The other day in class, I was trying to illustrate how this system is so similar to a recipe. Any fool with a minimum of culinary instruction can follow a recipe – ah; read, react and recreate as specified! But even this comfort level is compromised by the fact that they don’t willingly read, fully understand and completely follow the recipe. I told them that when I was in charge of hiring cooks that I stayed away from a certain institute's students. They could not function beyond the confines of the recipe. Instead, I hired cooks who had a solid comprehension of culinary basics. They were better able to “think outside the box” and were higher functioning.

Every time I enter the classroom I try to live up to my perspective of what it is I believe I contribute to their educational experience.

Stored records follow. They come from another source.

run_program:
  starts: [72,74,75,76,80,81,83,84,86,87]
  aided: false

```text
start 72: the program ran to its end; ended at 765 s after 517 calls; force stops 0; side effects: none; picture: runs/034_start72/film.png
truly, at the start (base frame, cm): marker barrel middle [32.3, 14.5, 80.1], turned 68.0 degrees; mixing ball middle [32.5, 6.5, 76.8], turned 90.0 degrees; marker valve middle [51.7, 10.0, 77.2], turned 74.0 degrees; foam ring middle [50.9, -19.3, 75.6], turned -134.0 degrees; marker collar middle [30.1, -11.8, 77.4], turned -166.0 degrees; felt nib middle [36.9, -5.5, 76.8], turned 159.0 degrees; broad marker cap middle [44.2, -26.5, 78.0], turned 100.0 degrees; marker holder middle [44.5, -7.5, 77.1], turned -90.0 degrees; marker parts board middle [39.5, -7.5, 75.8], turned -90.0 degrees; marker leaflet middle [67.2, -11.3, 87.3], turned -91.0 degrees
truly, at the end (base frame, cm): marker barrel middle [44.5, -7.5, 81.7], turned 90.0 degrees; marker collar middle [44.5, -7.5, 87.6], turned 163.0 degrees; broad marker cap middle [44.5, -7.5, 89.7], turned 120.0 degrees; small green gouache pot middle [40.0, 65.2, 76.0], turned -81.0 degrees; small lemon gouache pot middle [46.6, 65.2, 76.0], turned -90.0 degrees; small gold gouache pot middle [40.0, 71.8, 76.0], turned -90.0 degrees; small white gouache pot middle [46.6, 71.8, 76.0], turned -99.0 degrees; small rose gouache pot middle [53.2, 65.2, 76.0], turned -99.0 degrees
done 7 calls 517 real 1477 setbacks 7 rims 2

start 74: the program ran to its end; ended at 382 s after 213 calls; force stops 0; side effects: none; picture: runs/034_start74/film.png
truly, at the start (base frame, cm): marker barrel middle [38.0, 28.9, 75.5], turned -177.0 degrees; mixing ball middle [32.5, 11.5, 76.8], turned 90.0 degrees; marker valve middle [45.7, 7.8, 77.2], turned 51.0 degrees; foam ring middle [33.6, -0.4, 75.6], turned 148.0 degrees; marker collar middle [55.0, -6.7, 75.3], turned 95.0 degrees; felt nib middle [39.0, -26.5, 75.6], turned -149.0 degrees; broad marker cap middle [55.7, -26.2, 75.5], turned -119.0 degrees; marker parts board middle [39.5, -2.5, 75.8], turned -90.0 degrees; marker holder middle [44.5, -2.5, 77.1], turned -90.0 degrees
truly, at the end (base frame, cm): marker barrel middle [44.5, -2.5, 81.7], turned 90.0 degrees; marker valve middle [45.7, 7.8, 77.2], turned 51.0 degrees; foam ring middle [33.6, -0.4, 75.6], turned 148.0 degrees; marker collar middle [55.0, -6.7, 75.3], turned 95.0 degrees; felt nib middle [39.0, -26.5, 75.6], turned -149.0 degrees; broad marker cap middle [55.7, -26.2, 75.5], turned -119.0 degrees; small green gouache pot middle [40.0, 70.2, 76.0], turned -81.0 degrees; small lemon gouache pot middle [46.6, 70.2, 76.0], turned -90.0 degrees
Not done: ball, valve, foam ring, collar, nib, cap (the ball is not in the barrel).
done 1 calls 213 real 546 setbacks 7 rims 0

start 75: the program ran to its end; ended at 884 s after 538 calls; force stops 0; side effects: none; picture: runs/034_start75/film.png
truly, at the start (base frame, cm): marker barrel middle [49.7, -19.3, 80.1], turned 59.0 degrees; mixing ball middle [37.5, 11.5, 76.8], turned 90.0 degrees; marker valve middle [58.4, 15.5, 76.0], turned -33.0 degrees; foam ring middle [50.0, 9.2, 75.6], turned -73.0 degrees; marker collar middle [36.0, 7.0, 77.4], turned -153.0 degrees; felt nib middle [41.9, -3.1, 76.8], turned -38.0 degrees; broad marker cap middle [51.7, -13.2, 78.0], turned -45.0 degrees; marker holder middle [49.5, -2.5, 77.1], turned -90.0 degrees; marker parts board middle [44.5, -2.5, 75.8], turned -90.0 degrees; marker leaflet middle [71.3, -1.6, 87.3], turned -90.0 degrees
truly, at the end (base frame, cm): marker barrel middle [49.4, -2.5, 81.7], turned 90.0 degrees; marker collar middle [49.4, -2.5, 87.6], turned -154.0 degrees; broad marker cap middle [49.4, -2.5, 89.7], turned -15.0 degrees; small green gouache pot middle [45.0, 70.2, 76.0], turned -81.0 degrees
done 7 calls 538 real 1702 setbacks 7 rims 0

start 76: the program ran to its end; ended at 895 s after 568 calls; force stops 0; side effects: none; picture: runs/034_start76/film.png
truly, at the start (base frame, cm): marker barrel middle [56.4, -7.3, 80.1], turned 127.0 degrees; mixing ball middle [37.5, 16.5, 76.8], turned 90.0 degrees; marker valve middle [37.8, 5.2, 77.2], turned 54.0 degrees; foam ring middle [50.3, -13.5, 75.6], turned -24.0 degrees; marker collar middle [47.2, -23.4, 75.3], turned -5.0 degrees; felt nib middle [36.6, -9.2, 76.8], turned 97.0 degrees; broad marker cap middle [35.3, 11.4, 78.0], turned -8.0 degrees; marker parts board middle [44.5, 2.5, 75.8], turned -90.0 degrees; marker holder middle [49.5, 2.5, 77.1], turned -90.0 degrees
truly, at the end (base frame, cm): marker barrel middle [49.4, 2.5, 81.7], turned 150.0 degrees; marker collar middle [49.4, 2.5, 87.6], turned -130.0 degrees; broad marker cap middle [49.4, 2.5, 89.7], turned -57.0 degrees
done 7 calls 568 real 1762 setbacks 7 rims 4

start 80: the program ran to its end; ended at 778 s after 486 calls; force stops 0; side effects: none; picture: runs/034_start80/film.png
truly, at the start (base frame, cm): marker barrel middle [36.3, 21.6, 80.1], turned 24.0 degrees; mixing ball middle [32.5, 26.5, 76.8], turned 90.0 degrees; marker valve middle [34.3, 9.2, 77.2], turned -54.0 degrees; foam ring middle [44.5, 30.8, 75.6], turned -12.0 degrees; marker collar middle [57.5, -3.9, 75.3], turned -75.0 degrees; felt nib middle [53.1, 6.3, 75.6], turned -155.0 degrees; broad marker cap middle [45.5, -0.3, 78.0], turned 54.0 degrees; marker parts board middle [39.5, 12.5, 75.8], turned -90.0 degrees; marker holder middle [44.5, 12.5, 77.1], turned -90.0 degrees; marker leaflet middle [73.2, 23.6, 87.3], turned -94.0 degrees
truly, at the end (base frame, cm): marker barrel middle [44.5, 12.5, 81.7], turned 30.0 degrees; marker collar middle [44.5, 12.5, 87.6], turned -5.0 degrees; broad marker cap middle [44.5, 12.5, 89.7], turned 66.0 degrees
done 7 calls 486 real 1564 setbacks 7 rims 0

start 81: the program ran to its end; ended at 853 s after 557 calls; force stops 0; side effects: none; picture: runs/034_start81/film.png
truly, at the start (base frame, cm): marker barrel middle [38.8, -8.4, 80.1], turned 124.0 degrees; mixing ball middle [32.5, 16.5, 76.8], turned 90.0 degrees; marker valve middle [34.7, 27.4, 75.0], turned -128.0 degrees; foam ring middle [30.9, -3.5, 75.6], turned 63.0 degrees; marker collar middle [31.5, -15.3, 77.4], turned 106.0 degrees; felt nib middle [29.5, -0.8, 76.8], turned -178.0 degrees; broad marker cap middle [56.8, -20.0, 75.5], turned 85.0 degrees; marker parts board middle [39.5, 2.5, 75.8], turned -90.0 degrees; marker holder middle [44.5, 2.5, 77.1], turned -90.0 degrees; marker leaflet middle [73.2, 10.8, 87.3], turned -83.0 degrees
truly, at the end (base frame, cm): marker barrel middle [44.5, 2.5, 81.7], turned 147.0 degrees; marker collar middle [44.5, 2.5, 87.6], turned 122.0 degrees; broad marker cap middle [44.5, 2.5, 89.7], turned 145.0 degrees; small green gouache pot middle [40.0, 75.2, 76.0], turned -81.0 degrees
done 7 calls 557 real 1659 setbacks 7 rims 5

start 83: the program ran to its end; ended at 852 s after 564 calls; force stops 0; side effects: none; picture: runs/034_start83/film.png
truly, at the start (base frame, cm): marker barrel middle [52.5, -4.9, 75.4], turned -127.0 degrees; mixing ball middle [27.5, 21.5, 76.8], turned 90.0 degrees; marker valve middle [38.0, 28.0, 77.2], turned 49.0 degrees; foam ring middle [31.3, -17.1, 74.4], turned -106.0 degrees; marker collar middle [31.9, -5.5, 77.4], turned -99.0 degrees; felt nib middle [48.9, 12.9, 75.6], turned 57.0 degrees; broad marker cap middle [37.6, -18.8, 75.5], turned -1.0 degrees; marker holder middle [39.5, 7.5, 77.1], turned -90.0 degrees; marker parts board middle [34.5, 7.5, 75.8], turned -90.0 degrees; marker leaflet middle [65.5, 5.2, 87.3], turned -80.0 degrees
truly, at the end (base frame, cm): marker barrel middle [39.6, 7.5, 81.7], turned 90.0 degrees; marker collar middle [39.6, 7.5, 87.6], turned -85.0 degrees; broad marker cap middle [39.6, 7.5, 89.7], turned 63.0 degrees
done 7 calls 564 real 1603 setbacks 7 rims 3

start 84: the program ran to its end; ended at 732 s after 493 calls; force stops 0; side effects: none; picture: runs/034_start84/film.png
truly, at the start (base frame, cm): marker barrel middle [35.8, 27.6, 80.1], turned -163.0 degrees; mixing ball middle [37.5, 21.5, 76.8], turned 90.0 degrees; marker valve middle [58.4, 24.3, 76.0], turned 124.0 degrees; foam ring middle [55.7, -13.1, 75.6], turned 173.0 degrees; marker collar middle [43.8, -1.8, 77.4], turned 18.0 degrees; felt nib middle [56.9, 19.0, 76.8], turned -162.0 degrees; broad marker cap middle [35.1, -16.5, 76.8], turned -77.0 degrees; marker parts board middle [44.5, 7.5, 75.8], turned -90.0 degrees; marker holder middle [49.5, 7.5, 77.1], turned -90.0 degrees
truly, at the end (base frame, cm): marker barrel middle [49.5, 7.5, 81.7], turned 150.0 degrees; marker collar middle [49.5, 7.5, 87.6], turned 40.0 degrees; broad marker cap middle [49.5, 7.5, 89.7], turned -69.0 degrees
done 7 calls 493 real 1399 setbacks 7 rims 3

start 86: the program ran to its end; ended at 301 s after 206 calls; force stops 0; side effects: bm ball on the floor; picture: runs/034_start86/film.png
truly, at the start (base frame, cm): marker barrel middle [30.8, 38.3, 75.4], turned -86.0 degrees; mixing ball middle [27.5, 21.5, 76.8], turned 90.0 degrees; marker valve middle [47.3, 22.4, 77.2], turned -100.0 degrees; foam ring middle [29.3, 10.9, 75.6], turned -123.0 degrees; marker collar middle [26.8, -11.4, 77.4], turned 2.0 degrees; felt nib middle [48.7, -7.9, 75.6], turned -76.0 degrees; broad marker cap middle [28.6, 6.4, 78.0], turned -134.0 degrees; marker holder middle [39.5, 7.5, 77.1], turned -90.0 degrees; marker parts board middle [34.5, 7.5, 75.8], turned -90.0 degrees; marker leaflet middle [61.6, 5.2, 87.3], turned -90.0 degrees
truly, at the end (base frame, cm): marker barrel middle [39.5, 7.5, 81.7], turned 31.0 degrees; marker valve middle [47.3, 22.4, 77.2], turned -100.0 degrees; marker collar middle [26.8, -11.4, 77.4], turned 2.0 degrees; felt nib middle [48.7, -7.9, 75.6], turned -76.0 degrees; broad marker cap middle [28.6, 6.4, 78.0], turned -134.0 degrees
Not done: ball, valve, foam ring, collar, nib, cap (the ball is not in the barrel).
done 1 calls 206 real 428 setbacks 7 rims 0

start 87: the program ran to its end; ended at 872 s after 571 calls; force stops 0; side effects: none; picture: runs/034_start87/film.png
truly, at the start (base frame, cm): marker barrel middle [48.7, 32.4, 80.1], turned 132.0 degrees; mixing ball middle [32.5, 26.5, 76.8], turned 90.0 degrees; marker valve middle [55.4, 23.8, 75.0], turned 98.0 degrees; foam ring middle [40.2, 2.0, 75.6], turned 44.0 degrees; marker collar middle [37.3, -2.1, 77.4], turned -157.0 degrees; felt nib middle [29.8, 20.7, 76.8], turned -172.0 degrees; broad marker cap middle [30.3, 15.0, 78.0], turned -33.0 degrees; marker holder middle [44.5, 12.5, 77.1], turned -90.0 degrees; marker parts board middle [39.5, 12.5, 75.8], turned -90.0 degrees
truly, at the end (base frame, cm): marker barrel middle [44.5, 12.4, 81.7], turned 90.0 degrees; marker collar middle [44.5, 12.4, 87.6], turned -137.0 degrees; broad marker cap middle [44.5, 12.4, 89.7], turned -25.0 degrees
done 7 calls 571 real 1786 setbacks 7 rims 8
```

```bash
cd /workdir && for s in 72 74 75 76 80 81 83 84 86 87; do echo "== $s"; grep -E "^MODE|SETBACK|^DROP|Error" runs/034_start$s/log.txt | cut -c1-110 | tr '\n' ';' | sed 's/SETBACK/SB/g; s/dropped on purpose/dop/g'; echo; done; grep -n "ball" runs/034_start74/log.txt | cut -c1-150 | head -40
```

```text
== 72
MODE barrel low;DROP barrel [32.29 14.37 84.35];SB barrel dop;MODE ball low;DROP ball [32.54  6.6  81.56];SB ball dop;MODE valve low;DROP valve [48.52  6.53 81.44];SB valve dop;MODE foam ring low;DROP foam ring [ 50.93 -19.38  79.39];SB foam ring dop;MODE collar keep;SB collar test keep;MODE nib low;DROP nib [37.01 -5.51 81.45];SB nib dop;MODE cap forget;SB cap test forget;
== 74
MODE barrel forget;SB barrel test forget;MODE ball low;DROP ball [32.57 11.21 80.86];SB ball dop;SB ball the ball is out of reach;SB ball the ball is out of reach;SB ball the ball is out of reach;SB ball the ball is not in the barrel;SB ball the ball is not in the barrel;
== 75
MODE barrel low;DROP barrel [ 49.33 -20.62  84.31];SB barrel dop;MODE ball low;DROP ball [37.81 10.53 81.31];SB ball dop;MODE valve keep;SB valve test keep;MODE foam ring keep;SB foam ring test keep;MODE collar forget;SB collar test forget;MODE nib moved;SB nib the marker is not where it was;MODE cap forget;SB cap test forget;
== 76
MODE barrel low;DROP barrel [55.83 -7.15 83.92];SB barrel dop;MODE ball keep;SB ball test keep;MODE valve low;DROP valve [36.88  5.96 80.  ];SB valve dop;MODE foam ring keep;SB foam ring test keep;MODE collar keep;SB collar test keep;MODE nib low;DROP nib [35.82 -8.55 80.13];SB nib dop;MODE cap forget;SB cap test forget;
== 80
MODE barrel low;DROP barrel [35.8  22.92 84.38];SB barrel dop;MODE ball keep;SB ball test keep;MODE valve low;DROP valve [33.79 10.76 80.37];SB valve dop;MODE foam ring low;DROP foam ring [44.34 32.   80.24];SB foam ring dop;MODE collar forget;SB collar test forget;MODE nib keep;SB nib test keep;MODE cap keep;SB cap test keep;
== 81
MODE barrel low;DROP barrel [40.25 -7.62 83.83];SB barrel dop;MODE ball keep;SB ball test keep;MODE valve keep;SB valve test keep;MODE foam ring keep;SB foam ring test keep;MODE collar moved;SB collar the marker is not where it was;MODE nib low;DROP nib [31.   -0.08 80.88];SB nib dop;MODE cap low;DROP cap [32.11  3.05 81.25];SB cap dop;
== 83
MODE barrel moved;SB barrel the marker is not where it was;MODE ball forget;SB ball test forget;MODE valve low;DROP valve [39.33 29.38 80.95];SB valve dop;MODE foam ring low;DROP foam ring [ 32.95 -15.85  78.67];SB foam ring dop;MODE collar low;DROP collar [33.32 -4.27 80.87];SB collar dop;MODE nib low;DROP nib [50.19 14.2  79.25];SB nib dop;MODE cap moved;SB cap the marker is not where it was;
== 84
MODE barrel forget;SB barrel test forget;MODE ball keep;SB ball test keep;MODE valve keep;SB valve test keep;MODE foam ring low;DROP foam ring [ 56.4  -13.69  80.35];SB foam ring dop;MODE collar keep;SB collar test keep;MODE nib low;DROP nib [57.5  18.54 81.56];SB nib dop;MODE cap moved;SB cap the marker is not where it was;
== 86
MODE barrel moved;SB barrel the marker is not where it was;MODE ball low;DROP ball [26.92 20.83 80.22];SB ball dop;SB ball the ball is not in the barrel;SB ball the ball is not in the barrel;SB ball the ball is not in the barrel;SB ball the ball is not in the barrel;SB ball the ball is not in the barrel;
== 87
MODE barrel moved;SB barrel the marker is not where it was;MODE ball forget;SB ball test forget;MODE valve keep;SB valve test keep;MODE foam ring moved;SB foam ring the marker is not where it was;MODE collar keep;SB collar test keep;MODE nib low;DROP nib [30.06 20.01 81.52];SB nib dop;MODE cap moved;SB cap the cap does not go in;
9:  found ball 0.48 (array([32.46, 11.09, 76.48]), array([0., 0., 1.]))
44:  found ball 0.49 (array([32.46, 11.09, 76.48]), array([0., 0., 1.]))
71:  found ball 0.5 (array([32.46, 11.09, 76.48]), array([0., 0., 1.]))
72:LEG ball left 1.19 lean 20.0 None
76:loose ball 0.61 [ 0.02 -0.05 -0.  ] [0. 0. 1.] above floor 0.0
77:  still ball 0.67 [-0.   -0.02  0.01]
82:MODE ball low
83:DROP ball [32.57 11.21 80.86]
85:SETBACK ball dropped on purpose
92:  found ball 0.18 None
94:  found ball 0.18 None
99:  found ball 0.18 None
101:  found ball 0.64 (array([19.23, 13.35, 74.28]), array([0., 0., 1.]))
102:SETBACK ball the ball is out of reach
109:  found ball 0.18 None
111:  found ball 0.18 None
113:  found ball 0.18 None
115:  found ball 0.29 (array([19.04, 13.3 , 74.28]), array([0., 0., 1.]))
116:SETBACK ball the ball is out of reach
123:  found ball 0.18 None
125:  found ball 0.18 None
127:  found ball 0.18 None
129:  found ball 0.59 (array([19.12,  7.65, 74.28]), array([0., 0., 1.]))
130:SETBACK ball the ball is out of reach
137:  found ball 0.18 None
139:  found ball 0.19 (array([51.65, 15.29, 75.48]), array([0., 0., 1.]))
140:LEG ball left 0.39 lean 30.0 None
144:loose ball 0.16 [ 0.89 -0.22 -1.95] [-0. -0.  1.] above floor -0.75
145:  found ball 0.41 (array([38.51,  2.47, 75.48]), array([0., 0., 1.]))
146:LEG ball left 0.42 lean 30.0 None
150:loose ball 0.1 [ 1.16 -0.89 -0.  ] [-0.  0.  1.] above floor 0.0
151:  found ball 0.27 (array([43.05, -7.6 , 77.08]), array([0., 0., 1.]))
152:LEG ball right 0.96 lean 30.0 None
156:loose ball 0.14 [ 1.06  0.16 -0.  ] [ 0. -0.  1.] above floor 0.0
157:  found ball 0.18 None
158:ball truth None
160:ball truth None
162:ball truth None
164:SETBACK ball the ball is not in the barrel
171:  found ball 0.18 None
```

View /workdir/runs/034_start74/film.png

The effort is guided by my creed; I do what I teach and teach what I do. Walt Disney encouraged and empowered his staff to dream and believe; to dare and to do. It is as I said earlier, like corralling cats in the classroom. But, what keeps me going is what happened today when five of my seven marketing project groups successfully delivered their first progressive presentations. Watching and listening and evaluating and assessing every word, graphic and point of delivery this morning, I felt as though I got through to them.

They finally forgot about failure and restrictive context parameters - the recipe - and allowed themselves to be as close to being real marketers as they could be. A couple of the groups gave me that and a whole lot more. I was at peace with myself and my god; feeling, that if I had to exit the planet at that moment, I would be okay with it. Saint Francis of Assisi prayed to be a channel to bring truth where there is error and faith where there is doubt and hope where there is despair. I hope I’m real close to accomplishing that.

Alvin Toffler who wrote Future Shock, one of the seventies' best sellers wrote that, "the illiterate of the 21st century will not be those who cannot read and write, but those who cannot learn, unlearn, and relearn." I’m sure it goes for teachers as well.